Gen. Metz, though, says:
[W]e refuse to be intimidated by the thugs intent on advancing their selfish, oppressive intent through terror, destruction, intimidation and murder. This tiny minority of thugs has only their selfish interest in mind instead of the interests of the Iraqi people. They are growing weaker, and the Iraqi people's fierce determination ensures that the thugs will not succeed.
Well, all right then! The following answer shows once again the military's focus on conventional war measures in claiming progress in a counterinsurgency war:
One of the measurements that I think shows the weakness is the insurgents' inability to maintain safe havens. And I think we all know Fallujah was the major safe haven that they were able to maintain. That was taken from them, as was the safe haven of Samarra and the potential safe havens of Thawra and Najaf and many other places.

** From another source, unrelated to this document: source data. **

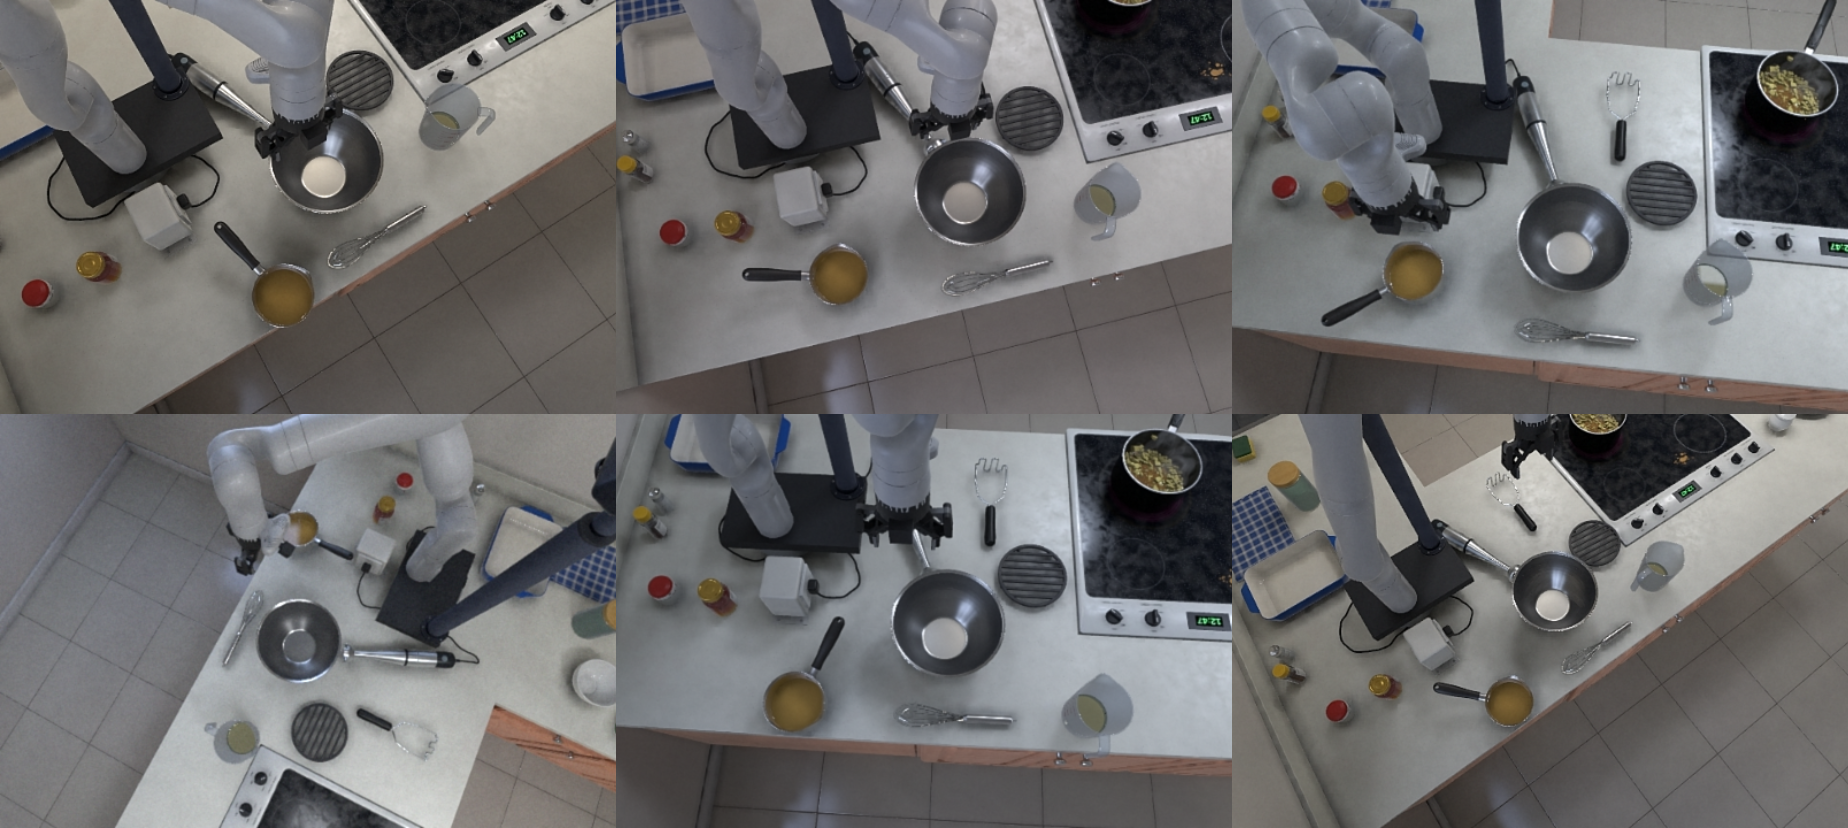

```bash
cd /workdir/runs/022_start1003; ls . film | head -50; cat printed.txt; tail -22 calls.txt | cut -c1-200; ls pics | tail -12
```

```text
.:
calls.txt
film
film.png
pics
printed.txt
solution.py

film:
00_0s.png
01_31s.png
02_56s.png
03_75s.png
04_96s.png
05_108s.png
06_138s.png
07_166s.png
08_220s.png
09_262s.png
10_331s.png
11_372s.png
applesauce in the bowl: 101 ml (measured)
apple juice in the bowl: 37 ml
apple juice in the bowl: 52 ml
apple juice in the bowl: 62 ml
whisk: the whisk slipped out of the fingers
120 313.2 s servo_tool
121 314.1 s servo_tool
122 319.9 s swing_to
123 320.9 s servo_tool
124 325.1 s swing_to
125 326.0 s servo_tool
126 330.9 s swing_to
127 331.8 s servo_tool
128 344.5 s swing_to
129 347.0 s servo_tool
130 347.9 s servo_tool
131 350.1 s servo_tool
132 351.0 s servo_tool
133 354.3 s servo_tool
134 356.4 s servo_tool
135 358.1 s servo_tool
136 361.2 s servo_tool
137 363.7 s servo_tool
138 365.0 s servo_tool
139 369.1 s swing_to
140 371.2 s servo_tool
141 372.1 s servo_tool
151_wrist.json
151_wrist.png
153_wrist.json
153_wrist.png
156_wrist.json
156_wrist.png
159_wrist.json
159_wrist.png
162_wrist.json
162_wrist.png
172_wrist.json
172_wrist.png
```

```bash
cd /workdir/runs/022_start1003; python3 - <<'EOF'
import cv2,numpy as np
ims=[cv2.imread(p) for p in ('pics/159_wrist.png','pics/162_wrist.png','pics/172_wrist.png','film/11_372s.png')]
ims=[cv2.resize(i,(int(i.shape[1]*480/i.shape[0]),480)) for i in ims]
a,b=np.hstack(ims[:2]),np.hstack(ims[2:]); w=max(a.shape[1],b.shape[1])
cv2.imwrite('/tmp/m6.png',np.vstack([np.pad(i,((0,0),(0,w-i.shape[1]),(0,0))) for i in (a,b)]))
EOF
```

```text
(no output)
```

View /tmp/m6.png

So today he has no safe haven. But you're right; he continues to attack. And he is working for more and more spectacular attacks, which is the techniques of a terrorist, to intimidate and frighten the people. But he is weaker and cannot control neighborhoods and towns as he could a couple of months ago. So we believe that he is desperate. We are three weeks away from the elections, and he is making those desperate efforts to intimidate the people of Iraq.
For one thing, this is hardly accurate even in these terms. The US has been avoiding using ground transport between cities, at least in some areas, because the roads are that vulnerable to insurgent attacks. And if half the population live in areas where the security situation doesn't permit holding elections, it's hard to believe that there aren't quite a few neighborhoods and towns under the insurgents' effective control.
But the insurgency doesn't need to establish provisional governments in cities and towns to destabilize the occupation by showing the occupation authorities cannot provide security. And, unfortunately, by that measure things don't seem to be going so well.
It's amazing that the generals didn't learn more lessons from the famous "credibility gap" of the Vietnam War. But by blaming everything on spineless politicians and a weak-kneed public, many of them seem to have concluded that going out before the press and blowing smoke that is either transparently wrong as they say it, or gets discredited by events very quickly, is perfectly fine if they can just manage the media coverage a little more carefully.
And for years, they will ring their hands over the "credibility gap" (or whatever label it winds up with) during the Iraq War.